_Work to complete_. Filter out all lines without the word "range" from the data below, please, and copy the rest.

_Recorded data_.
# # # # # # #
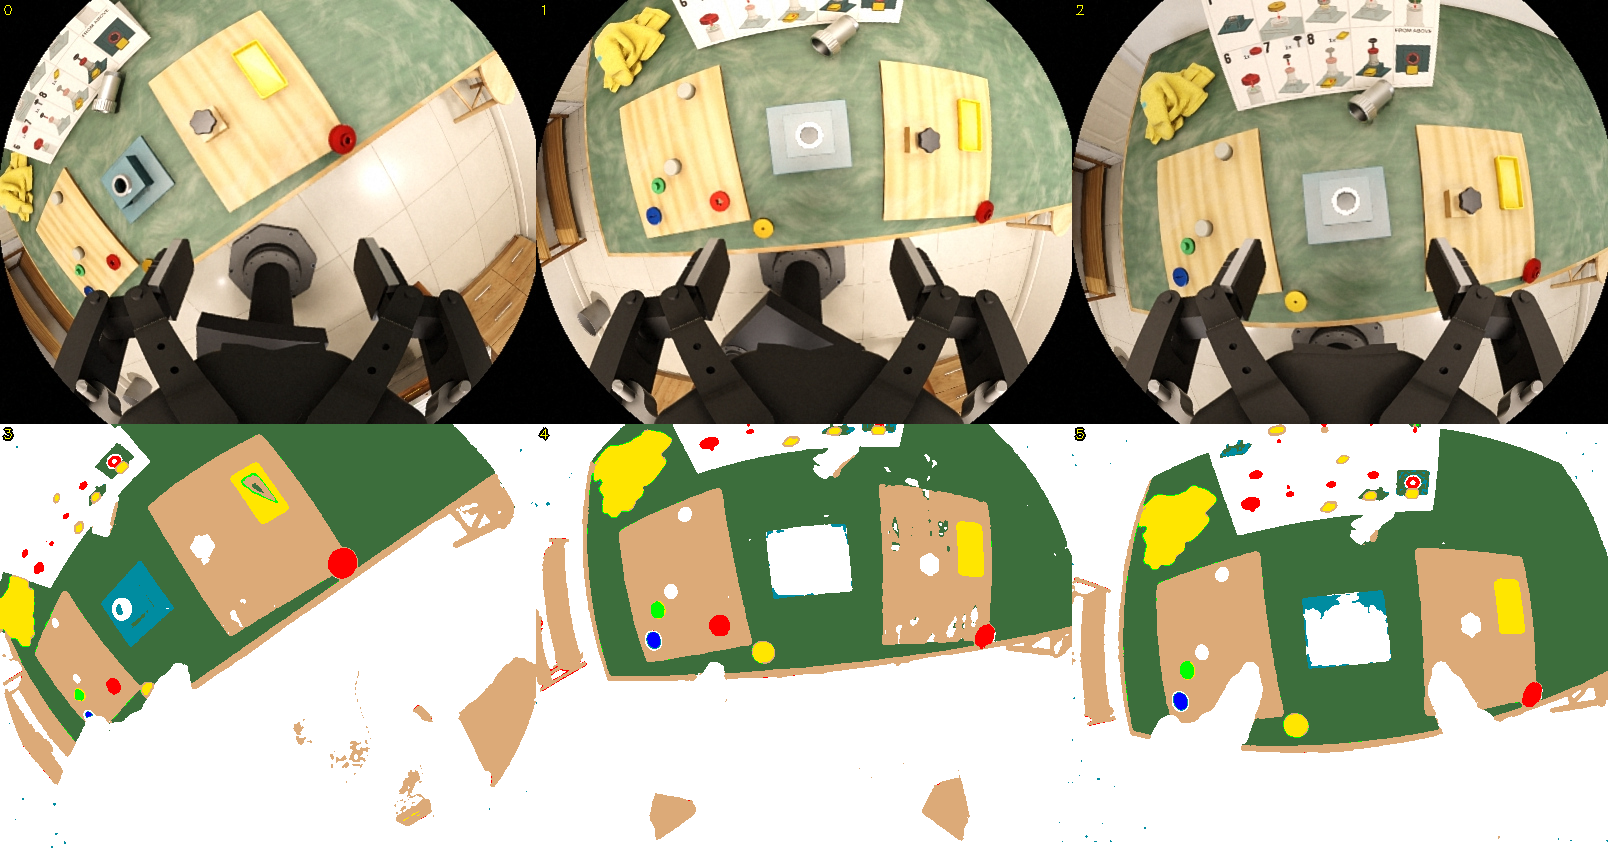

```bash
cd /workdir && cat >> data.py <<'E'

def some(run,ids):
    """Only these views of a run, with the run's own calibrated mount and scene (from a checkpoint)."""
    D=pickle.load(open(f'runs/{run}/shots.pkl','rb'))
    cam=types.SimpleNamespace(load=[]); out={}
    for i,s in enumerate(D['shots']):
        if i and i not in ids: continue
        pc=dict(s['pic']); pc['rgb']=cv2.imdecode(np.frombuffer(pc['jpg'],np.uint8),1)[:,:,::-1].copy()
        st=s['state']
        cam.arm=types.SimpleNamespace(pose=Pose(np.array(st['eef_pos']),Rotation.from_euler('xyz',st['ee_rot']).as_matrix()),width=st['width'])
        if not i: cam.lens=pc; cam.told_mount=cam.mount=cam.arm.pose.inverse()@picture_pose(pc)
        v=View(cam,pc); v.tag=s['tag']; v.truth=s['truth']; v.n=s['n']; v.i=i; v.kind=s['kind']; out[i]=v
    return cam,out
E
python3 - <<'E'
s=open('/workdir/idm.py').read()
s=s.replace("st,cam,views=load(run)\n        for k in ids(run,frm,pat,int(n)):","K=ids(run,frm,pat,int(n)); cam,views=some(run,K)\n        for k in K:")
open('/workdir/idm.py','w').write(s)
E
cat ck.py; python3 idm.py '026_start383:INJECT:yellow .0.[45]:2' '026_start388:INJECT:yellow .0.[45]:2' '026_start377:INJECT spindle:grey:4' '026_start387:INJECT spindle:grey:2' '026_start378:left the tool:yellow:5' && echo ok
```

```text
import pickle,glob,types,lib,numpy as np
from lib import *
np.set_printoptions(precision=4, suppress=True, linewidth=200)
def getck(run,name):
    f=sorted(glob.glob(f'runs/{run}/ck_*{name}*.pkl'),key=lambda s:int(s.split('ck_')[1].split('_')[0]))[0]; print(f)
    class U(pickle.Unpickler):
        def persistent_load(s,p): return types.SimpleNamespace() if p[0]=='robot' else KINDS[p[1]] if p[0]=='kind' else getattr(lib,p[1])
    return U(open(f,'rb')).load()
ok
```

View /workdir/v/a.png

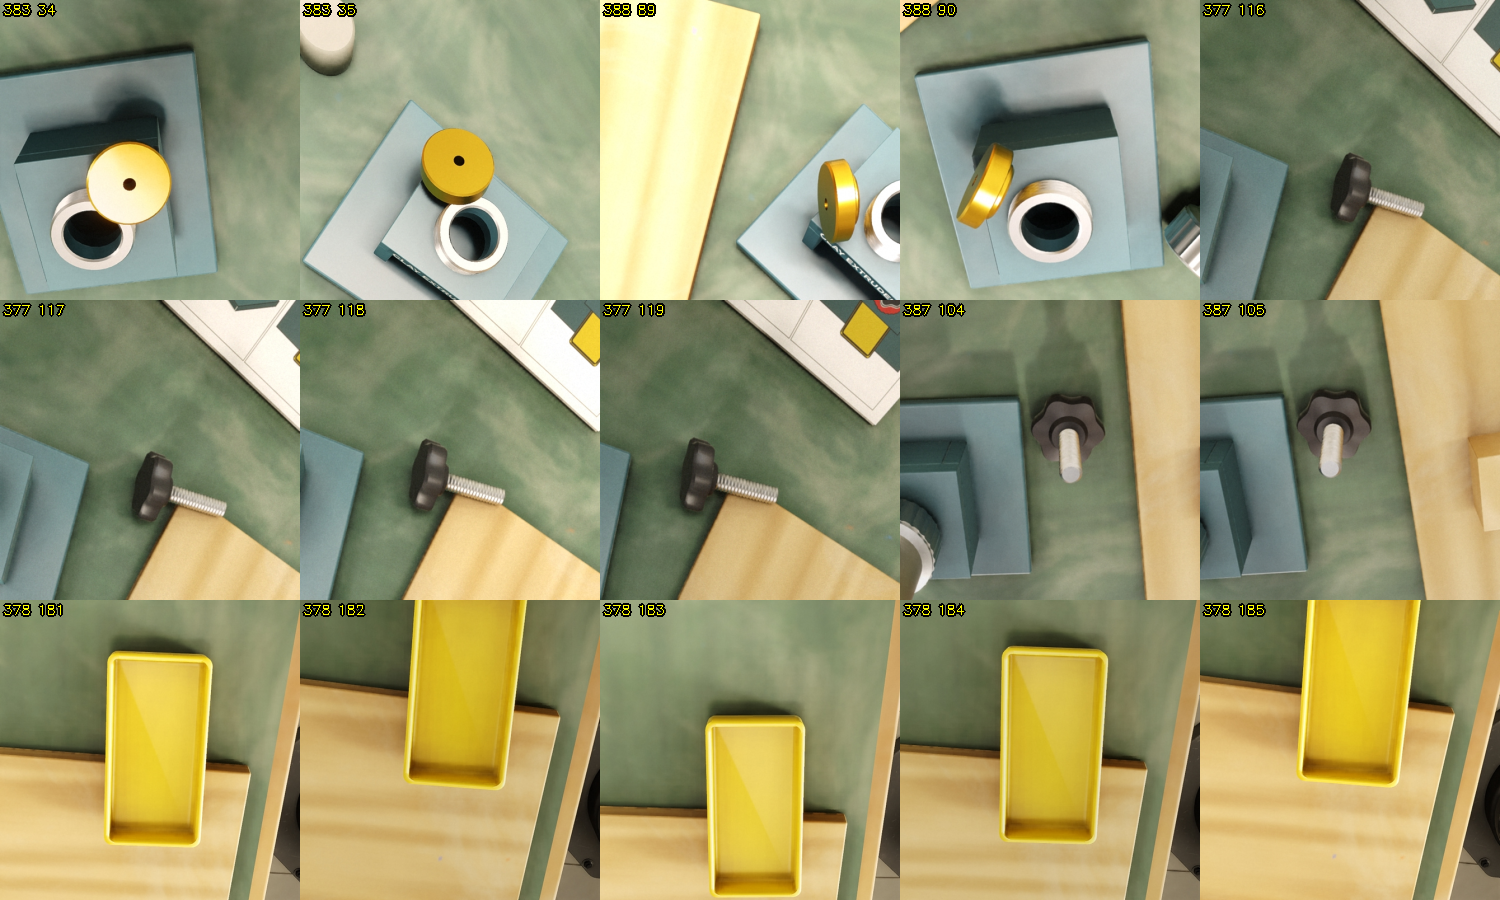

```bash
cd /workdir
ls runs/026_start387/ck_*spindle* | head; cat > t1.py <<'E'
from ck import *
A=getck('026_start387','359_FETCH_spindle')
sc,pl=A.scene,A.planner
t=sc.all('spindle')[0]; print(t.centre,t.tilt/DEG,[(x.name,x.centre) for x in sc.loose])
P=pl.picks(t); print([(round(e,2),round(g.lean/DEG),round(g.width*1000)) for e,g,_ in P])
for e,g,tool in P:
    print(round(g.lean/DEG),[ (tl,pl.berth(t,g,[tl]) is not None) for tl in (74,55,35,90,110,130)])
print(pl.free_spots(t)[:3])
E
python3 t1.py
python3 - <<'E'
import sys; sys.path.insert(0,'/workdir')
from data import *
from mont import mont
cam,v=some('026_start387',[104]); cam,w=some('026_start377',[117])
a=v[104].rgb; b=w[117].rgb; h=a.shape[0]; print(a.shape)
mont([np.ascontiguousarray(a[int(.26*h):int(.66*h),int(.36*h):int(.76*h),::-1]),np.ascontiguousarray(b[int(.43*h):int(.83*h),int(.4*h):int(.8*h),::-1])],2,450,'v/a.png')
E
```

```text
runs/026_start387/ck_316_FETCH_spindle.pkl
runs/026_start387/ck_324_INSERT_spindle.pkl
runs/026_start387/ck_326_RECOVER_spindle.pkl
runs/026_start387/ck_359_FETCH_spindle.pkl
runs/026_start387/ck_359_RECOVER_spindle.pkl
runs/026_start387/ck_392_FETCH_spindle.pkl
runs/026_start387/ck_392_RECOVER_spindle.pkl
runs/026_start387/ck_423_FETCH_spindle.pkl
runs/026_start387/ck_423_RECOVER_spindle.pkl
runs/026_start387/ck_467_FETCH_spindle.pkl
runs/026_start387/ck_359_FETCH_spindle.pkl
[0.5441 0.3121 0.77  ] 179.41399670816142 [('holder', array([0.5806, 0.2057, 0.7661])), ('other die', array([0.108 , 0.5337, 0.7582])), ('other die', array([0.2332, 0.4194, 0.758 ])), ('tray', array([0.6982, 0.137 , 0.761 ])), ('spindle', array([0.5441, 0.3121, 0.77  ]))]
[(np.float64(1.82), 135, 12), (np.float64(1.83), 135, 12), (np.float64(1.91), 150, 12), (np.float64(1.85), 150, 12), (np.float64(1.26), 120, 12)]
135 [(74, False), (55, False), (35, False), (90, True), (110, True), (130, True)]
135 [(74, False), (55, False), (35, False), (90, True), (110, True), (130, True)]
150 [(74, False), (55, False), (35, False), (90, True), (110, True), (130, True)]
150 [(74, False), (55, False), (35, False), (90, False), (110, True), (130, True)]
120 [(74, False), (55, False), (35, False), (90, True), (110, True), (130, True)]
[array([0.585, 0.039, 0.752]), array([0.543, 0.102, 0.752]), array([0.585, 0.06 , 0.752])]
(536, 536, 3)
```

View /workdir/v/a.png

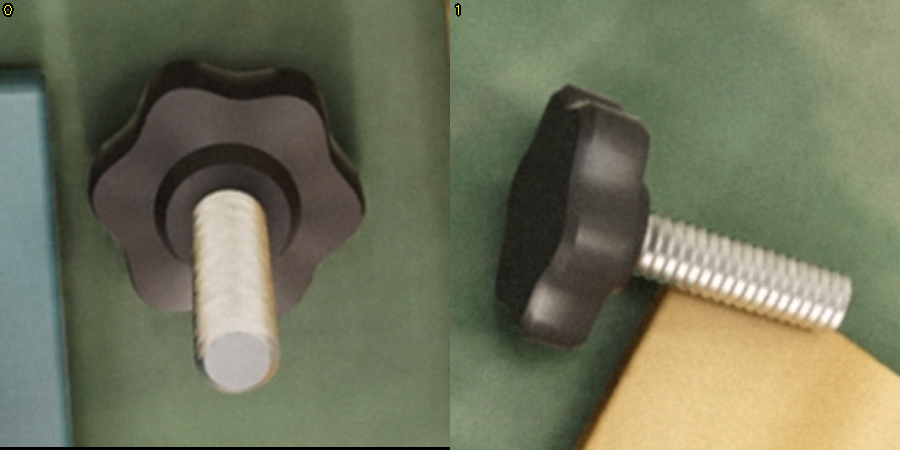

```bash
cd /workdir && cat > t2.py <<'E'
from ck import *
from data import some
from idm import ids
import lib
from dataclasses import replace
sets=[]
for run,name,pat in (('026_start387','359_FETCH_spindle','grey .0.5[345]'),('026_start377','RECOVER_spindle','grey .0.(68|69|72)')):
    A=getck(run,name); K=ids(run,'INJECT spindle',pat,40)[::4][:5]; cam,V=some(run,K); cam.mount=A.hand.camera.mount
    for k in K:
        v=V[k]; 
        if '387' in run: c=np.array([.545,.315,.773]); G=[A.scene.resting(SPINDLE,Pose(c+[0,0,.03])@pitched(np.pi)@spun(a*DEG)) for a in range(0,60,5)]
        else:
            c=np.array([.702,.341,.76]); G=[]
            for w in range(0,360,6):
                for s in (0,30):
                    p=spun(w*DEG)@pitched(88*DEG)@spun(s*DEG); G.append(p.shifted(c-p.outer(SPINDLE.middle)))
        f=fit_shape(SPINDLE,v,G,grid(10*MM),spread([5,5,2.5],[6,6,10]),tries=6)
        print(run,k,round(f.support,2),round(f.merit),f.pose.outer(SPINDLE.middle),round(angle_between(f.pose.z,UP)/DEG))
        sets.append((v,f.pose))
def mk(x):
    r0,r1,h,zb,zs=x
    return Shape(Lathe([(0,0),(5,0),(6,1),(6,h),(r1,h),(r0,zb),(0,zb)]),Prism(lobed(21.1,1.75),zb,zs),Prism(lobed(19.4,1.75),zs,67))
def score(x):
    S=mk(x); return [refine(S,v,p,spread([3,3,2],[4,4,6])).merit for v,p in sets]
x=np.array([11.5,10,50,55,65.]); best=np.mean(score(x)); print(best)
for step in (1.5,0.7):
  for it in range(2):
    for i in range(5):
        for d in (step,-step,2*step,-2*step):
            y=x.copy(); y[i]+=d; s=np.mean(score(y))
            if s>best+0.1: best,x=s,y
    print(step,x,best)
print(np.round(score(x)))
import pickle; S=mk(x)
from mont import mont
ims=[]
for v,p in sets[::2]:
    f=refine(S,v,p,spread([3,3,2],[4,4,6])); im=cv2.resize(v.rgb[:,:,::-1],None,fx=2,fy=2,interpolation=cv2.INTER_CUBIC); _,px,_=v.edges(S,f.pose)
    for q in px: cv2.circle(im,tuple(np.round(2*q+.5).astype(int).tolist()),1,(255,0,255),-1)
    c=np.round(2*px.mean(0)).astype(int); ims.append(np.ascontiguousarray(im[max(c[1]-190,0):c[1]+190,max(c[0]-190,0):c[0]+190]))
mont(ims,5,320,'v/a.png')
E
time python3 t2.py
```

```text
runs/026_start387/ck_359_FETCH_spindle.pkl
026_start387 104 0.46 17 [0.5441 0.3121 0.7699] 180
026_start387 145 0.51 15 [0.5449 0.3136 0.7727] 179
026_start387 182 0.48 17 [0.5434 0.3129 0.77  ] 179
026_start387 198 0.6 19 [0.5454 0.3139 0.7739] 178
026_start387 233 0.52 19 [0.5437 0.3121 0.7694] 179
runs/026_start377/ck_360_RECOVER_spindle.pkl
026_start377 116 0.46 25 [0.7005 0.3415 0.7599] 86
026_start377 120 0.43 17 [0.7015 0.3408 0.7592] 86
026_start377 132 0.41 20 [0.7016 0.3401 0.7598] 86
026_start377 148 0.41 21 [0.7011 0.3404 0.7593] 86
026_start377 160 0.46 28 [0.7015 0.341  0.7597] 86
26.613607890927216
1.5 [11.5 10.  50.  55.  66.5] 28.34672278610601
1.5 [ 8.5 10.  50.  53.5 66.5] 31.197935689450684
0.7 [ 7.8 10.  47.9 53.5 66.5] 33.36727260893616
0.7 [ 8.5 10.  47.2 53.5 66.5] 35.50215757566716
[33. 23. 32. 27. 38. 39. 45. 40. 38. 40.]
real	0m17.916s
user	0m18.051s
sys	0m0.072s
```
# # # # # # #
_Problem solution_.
        if '387' in run: c=np.array([.545,.315,.773]); G=[A.scene.resting(SPINDLE,Pose(c+[0,0,.03])@pitched(np.pi)@spun(a*DEG)) for a in range(0,60,5)]
            for w in range(0,360,6):
  for it in range(2):
    for i in range(5):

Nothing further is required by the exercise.